Он протянул руку, чтобы помочь ей встать, но она отвела взгляд.
— Я не хочу быть обузой, — сказала она. — Я уйду. Мне нужно идти.
— Идти? Куда? — спросил он, оглядывая её измождённое лицо, промокшее платье, босые ноги в разбитых туфлях. — Вы не дойдёте и до следующего перекрёстка. У вас температура. И рана требует обработки.
— Я справлюсь, — упрямо сказала она, пытаясь встать. Но ноги подкосились, и она снова упала бы, если бы он не подхватил её.
— Вы не справитесь, — сказал он тихо. — И вы не одна. Не сейчас.
— Я не могу… Я не могу быть в доме незнакомца…
— Я не незнакомец, — перебил он. — Я видел вас. Не сегодня. Раньше. На рынке. Вы стояли у лотка с хлебом. Не купили ничего. Просто смотрели. Как будто мечтали.

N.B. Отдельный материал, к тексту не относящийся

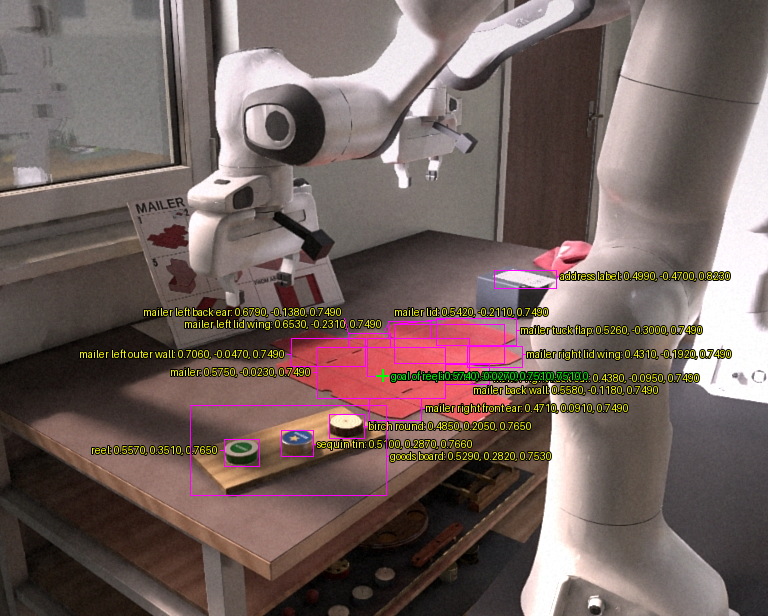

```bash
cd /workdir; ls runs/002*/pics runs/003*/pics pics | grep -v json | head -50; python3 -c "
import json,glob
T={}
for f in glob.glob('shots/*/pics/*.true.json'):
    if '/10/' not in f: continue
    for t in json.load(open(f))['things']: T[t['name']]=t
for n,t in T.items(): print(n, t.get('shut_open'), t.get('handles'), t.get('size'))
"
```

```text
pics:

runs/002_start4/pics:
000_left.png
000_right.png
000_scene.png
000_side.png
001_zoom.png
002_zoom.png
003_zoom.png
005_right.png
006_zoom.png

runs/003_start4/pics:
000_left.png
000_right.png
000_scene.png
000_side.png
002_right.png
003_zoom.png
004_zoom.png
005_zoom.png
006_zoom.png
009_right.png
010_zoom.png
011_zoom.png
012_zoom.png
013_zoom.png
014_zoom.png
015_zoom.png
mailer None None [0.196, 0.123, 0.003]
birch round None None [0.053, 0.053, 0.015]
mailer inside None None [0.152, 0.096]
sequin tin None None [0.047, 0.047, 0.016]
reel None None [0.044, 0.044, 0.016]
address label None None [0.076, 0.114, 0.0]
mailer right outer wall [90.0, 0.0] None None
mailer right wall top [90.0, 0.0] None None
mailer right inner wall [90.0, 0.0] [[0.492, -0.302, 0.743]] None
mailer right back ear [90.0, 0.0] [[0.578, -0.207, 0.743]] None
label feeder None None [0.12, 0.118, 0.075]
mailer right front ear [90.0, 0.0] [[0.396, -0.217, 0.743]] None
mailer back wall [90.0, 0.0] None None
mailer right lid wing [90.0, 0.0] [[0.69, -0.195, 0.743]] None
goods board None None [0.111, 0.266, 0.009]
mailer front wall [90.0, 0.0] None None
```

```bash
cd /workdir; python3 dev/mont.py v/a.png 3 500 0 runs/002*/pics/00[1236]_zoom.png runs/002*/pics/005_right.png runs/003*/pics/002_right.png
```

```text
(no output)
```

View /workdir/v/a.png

Она замерла. Да, она помнила. Тот день. Хлеб пах так вкусно. Она не ела три дня. Но у неё не было денег. Она просто стояла и вдыхала запах, как будто это могло утолить голод.
— Я… я не просила вас следить за мной, — прошептала она.
— Я не следил, — сказал он. — Я просто… заметил. Вы выделяетесь. Не только из-за волос и глаз. Вы… как огонь в темноте. Даже когда гаснете — всё равно светитесь.
Она посмотрела на него. В его глазах не было лжи. Только искренность. И что-то большее — забота, которую она не видела уже много лет.
— Я не могу принять помощь, — сказала она. — Я не знаю, что вы хотите взамен.
— Я хочу, чтобы вы выжили, — просто ответил он. — Это всё.
— Почему? — спросила она, голос дрожал. — Почему вы должны заботиться обо мне? Я никто. Я — грязь у вас под ногами.
Он не ответил сразу. Вместо этого он снял с плеч тяжёлый бархатный плащ и накинул ей на плечи. Тепло обволокло её, как объятие.
— Потому что, — сказал он, — если бы меня оставили умирать на мосту, я бы хотел, чтобы кто-то остановился. Даже если бы я был "никто".
Она хотела оттолкнуть его. Хотела уйти. Но сил не было. Ни физических. Ни душевных.
— Я не могу… — прошептала она.
— Можете, — сказал он. — Просто позвольте себе быть спасённой. Хоть раз.
Она закрыла глаза. Слёзы, которые она сдерживала годами, наконец прорвались. Тихие, горькие, но освобождающие.
— Пожалуйста, — прошептала она. — Не заставляйте меня…
Но он уже поднял её на руки.
Лёгко, будто она была пушинкой. Будто он нёс не тело, а что-то хрупкое, святое.
— Я не заставляю, — прошептал он, прижимая её к себе. — Я спасаю.
Она хотела сопротивляться. Хотела кричать. Но вместо этого прижалась к его груди. Сердце его билось ровно, сильно. Как метроном. Как надежда.
Он шёл по мокрой улице, неся её сквозь дождь, сквозь тьму, сквозь отчаяние. Его плащ защищал её от холода. Его руки — от падения.
Анджела не знала, куда он идёт. Не знала, кто он на самом деле. Она слышала имя — Оскар Эмиль Алтарис. Звучало знакомо. Но где она могла его слышать? В газетах? В слухах? В легендах?
Она не спрашивала. Не сейчас. Сейчас она просто дышала. Жила. Чувствовала.
Они вышли из трущоб. Улицы стали чище. Дома — выше, с фонарями у входов, с охраной у ворот. Потом — каменные столбы, ворота из кованого железа, расписанные лилиями и соколами. За ними — аллея, ведущая к особняку, больше похожему на замок.
Белый мрамор. Высокие башни. Флаг с гербом — золотой сокол на синем поле.
— Это… ваш дом? — прошептала она.
— Да, — ответил он. — Мой. Но сегодня — и ваш.
— Я не могу… Я не из таких…
— Сегодня вы можете, — сказал он. — Потому что вы — Анджела. И вы живы.
Она закрыла глаза. Силы покидали её. Но впервые за долгое время она не боялась. Не боялась темноты. Не боялась одиночества. Потому что он держал её. Потому что он смотрел на неё, как на кого-то важного.